Diese eine Zahl fasst zusammen, was sonst über mehrere Widgets verteilt wäre — sie eignet sich daher hervorragend für das Reporting an Geschäftsführung oder Kunden. Wird sie beobachtet, lässt sich sofort erkennen, wenn ein Projekt beginnt, von der Kalkulation abzuweichen. Ohne sie bleibt diese Abweichung in vielen Einzelwerten versteckt, bis sie sich zu einer spürbaren Differenz summiert hat.
Warum das alles zusammen zählt
Jedes einzelne Widget liefert für sich genommen bereits Wert. Ihre eigentliche Stärke entfalten die Kennzahlen aber im Zusammenspiel: Ein Projekt kann im Budget liegen (A.2 grün) und trotzdem hinter dem Zeitplan zurückbleiben (A.4 rot) — genau das zeigt der Gesamtstatus (A.1) sofort an, bevor daraus ein größeres Problem wird.
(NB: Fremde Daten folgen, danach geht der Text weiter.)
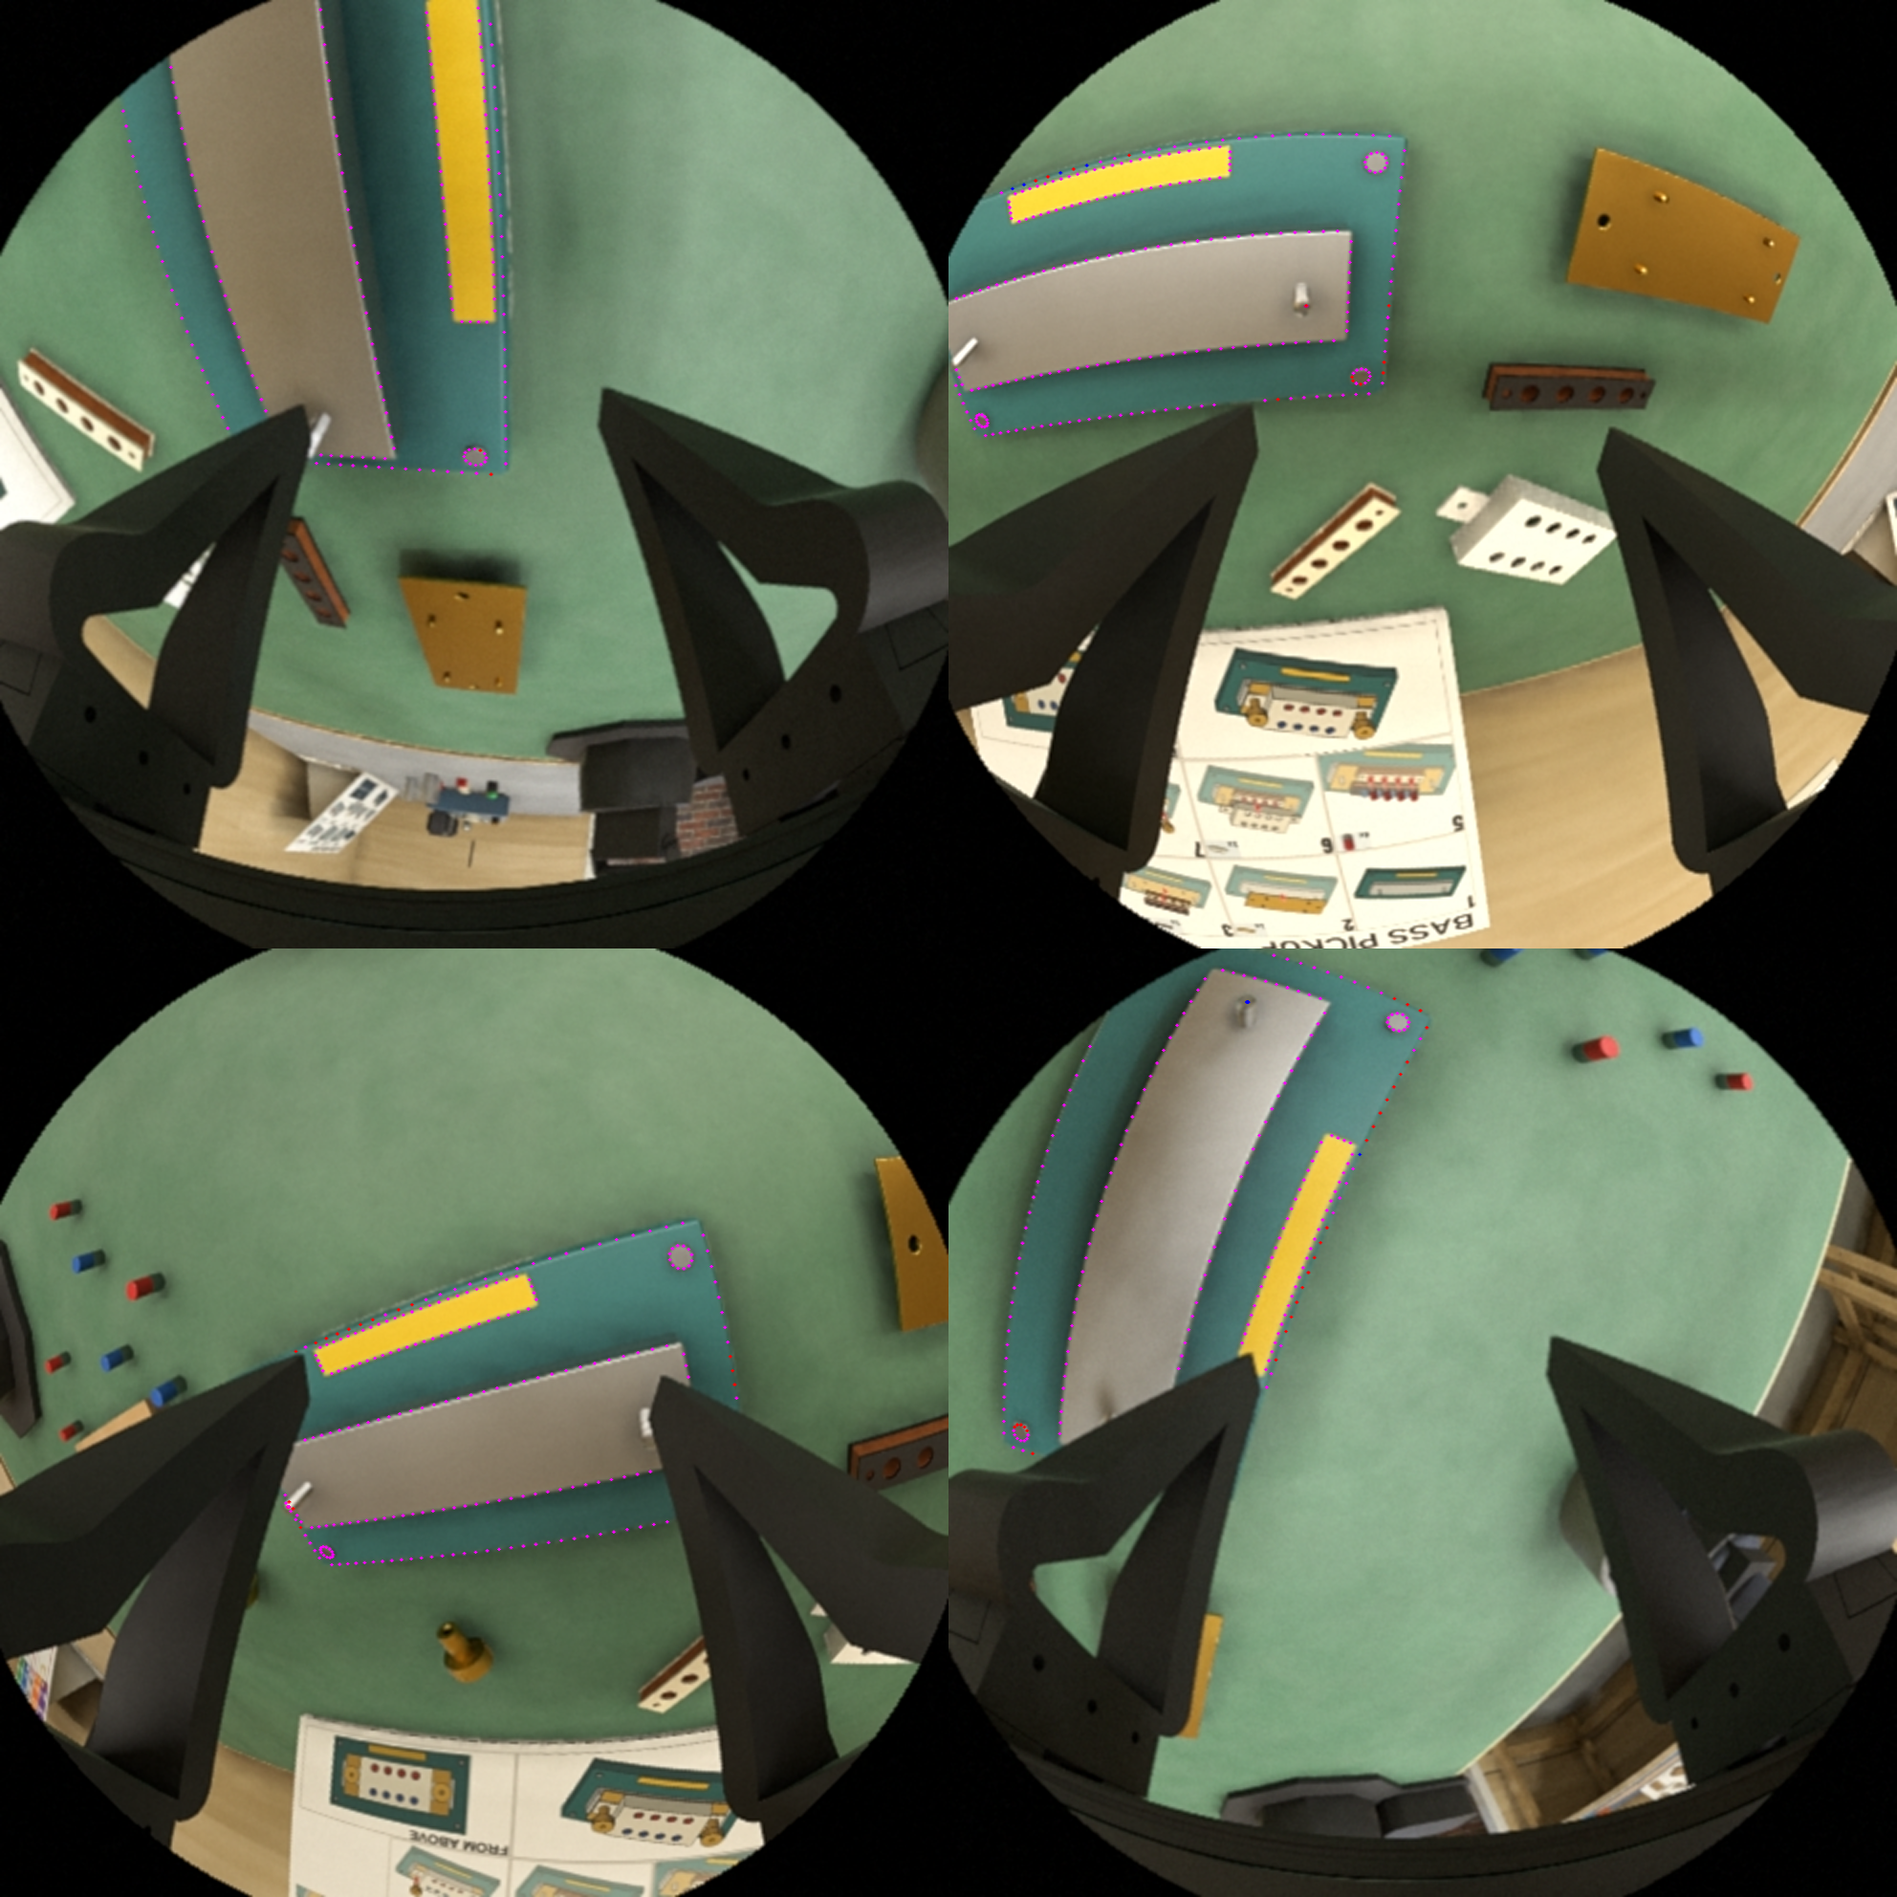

Ebenso kann ein Projekt profitabel aussehen (D.1 grün), während gleichzeitig ein Großteil der Leistung nicht abgerechnet ist (A.8 rot) — ein stilles Liquiditätsrisiko, das ohne Dashboard oft erst bei der nächsten Bank-Übersicht auffällt.
Genau deshalb ist Projektüberwachung in Echtzeit kein „Nice-to-have” für große Konzerne, sondern gerade für Agenturen, Beratungen und KMU mit knappen Margen ein entscheidender Wettbewerbsvorteil. Wer früh sieht, wo ein Projekt vom Plan abweicht, kann noch gegensteuern — statt am Ende nur noch Schadensbegrenzung zu betreiben.